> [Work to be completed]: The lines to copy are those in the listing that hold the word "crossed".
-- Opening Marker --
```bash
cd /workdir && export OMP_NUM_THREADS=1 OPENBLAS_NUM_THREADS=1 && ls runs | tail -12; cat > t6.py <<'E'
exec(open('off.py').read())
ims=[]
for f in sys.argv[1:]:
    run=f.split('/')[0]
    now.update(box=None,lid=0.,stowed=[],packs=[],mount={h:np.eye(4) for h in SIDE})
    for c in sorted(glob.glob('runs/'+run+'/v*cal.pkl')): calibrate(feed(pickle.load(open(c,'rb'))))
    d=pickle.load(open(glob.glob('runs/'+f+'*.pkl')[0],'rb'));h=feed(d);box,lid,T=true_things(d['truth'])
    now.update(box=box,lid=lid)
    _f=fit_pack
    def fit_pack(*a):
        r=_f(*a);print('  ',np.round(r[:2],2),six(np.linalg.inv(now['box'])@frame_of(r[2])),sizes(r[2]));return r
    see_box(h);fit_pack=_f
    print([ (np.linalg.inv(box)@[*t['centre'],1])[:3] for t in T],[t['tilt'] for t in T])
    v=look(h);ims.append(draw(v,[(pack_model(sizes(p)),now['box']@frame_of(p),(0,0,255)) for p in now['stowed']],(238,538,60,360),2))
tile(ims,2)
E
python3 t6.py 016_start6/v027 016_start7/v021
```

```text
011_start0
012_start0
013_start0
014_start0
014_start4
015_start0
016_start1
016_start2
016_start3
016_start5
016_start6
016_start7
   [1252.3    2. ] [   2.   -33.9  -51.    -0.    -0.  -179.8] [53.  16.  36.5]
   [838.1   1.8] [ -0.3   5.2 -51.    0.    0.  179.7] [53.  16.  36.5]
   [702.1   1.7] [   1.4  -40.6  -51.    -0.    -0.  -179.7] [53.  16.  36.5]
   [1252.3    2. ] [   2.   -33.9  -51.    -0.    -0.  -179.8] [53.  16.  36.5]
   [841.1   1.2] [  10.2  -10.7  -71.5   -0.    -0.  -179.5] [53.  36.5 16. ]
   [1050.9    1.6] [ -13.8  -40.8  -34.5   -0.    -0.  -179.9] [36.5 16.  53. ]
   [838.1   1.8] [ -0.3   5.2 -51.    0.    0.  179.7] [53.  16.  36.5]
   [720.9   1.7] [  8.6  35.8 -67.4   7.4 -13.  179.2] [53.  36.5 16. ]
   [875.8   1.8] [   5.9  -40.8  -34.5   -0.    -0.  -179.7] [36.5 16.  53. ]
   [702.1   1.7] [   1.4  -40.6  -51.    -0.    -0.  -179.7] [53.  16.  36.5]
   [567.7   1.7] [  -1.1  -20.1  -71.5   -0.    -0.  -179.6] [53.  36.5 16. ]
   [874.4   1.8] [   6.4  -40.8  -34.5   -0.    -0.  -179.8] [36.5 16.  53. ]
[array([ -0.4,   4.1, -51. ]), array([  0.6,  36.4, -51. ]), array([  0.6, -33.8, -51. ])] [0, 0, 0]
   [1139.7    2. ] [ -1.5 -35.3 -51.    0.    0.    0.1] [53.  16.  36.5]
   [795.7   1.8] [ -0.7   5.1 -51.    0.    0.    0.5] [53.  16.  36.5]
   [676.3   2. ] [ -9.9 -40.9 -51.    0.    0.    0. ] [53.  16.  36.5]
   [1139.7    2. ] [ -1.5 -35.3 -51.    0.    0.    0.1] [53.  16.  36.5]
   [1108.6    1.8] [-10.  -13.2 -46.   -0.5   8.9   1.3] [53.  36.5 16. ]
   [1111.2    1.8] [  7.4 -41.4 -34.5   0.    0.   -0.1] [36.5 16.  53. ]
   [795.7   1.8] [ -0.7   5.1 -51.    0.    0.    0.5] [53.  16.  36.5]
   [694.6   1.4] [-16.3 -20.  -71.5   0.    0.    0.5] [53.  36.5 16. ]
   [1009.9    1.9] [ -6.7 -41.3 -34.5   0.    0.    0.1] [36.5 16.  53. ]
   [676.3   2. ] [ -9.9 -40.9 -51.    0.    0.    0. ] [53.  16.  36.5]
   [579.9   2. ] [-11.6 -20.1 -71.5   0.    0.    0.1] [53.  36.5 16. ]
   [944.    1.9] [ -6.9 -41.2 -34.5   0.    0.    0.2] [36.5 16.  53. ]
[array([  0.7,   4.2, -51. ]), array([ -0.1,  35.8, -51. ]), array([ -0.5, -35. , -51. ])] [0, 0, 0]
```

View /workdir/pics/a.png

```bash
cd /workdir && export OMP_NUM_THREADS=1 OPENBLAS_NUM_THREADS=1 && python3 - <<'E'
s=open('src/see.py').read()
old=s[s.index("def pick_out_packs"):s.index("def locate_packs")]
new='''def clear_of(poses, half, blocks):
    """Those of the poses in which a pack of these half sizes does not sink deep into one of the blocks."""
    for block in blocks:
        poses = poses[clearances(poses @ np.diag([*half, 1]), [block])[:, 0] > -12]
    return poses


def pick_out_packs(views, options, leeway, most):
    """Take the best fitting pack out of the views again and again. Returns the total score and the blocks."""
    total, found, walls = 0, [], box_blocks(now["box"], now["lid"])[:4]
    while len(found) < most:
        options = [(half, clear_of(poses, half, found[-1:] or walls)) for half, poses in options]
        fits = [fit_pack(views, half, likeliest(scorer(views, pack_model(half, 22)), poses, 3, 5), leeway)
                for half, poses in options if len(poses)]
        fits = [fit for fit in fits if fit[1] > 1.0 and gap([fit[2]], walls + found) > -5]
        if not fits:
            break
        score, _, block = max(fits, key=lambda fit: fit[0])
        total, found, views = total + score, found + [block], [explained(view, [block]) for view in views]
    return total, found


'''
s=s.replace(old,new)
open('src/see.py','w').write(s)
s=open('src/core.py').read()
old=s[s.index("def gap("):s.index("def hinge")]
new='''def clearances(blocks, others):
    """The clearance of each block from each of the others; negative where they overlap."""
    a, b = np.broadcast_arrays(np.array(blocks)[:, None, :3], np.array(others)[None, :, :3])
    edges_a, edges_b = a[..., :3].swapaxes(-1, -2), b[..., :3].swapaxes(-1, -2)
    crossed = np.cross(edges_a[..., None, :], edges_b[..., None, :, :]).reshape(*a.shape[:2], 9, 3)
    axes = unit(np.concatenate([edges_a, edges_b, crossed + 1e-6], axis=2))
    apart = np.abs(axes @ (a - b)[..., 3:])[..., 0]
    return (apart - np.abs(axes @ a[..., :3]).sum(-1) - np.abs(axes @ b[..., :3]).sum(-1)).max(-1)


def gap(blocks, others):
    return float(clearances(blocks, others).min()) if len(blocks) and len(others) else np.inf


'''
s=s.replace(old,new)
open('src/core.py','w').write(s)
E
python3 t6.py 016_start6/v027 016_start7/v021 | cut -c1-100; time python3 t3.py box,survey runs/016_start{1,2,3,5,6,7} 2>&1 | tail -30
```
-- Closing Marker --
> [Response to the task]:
    crossed = np.cross(edges_a[..., None, :], edges_b[..., None, :, :]).reshape(*a.shape[:2], 9, 3)
    axes = unit(np.concatenate([edges_a, edges_b, crossed + 1e-6], axis=2))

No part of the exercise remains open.